Let $r$ and $n$ be two natural numbers, with $n \geq 2$. What is known about the least possible cardinality of the union of $r$ sets with cardinality $n$, such that any two of these sets have at most one element in common ?

Let $f(r, n)$ denote this least possible cardinality.

If $n = 2$, the condition that two of the sets have at most one common element amounts to say that these sets are distinct, thus $f(r, 2)$ is the least natural number $k$ such that ${k \choose 2} \geq r$.
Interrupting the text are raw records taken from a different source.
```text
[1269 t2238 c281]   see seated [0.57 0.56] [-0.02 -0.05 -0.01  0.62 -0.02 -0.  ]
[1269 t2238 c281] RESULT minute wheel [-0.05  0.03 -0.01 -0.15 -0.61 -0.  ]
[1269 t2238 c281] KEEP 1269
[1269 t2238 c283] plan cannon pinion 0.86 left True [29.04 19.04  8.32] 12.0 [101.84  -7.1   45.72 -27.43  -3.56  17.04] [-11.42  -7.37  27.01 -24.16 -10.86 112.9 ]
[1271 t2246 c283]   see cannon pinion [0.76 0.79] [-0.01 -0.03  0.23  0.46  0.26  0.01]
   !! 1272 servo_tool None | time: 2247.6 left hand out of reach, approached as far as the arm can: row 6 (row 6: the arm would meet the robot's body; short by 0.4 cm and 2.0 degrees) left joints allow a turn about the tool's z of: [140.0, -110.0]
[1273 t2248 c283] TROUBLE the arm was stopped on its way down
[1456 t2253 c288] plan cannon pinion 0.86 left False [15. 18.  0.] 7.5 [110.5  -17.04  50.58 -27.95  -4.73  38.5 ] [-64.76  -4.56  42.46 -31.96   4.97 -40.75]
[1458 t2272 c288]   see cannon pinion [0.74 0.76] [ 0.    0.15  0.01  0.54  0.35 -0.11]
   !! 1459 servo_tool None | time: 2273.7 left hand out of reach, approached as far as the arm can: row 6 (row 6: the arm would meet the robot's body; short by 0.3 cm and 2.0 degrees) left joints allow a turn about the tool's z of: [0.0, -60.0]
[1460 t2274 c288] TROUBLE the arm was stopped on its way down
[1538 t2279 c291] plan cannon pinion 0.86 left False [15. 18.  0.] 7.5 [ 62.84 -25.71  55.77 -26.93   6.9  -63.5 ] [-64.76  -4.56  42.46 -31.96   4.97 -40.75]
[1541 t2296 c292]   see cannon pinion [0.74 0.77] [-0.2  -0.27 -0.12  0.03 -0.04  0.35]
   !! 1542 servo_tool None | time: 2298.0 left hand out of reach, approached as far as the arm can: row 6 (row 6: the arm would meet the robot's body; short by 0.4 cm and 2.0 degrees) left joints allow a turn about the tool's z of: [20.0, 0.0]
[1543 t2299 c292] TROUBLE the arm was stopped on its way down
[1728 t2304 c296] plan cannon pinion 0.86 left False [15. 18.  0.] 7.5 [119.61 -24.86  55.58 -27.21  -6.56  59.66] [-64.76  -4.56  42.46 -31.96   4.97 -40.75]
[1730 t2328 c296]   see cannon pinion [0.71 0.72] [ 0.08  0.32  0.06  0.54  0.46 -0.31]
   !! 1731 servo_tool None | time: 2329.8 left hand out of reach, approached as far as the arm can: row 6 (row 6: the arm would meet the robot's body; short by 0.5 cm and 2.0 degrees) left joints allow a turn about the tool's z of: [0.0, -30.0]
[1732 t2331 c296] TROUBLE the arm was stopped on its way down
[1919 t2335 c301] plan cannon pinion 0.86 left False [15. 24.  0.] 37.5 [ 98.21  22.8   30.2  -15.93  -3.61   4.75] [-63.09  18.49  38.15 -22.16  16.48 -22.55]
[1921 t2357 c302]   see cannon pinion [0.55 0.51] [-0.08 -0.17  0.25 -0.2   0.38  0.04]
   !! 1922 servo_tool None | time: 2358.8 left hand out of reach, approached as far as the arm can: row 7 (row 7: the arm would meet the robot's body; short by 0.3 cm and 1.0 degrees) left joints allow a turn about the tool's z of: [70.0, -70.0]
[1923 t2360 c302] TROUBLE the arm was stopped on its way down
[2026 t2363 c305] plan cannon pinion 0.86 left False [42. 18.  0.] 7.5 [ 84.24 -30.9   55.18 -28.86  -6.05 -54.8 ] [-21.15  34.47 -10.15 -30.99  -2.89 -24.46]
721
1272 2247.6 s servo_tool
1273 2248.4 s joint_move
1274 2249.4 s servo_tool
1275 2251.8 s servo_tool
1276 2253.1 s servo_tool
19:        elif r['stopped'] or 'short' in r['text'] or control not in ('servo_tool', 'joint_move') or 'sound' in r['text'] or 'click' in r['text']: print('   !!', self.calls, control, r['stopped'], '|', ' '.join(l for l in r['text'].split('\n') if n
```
In the general case, each of the $r$ sets contains $n \choose 2$ pairs and two sets never contain a same pair, thus the union of the $r$ sets contains at least $r {n \choose 2} $ pairs, thus

(1) $f(r, n) \geq k(r, n)$, where $k(r, n)$ denotes the least $k$ such that ${k \choose 2} \geq r {n \choose 2}$.

This is not optimal, in the sense that $f(r, n) > k(r, n)$ happens. For example, $f(2, 3) = 5$ and $k(2, 3) = 4$.

I have two questions :

1° do you know a better minoration of $f(r, n)$ than (1) ?

2° (1) gives $f(30, 4) \geq 20$; can it be proved that $f(30, 4) \geq 21$ ?

Thanks in advance.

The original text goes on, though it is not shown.